Fertilization uniformity test: According to the above-mentioned test methods, the tests were carried out and the data were recorded, as shown in

Table 7. Fertilizer discharge amount results of the fertilizer discharging device at different rotational speeds and forward speeds.

Number	Forward Speed/(km/h)	Effective Working Width/mm	Coefficient of Variation in Fertilizer Application Rate/%
1	5	20	1.68
2	5	30	1.36
3	5	40	1.12
4	5.5	20	1.38
5	5.5	30	1.13
6	5.5	40	0.89
7	6	20	0.78
8	6	30	0.61
9	6	40	0.64
10	6.5	20	1.48
11	6.5	30	1.25
12	6.5	40	0.96
13	7	20	2.04
14	7	30	1.92
15	7	40	1.06

.

When the target fertilizer application rate is fixed, the rotational speed of the fertilizer discharging device at different forward speeds can be obtained from the relationship formula between the forward speed of the whole machine and the rotational speed of the fertilizer discharging device (Equation (13)) and the relationship formula between the fertilizer discharge amount per single rotation and the effective working width (Equation (14)). Combined with the above table, it can be seen that, although the coefficient of variation in the fertilizer discharge amount is ≤13% under the matching of various parameters, when the forward speed is 5.5–6.5 km/h, the coefficient of variation in the fertilizer discharge amount is less than 1.5%, especially for some combined test results, which are less than 1%. At the same time, when comparing different effective working widths, the combination of a forward speed of 6 km/h and a width of 30 mm has the lowest coefficient of variation and is the best. Through calculation, it is obtained that when the forward speed is 5.5–6.5 km/h, the optimal matching rotational speed is 36–38.5 r/min; when the forward speed is 6 km/h and the width is 30 mm, the rotational speed is about 36.5 r/min.
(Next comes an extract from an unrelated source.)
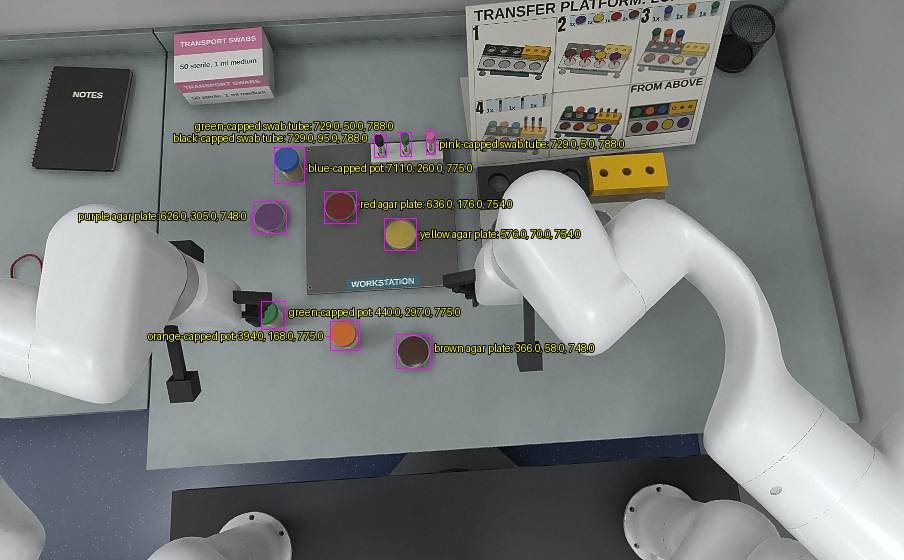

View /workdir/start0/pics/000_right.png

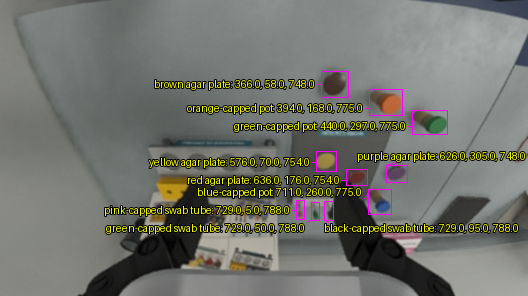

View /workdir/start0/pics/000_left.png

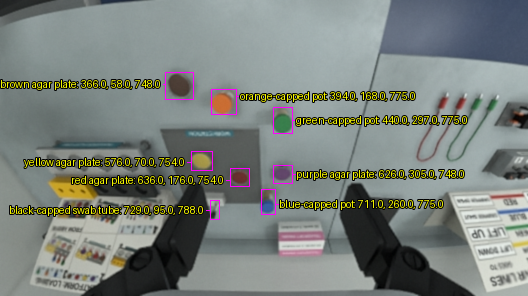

3.3. Results of Field Test Verification

(1) Results of field test of fertilizer application rate deviation.

According to the results of the impact of forward speed on the effect of the variable-rate fertilization operation, the forward speeds are set at 5.5 km/h, 6 km/h, and 6.5 km/h, respectively. According to the field test method of fertilizer application rate deviation, the tests are carried out and the data are recorded, as shown in

Table 8. Deviation between target fertilizer application rate and actual fertilizer application rate.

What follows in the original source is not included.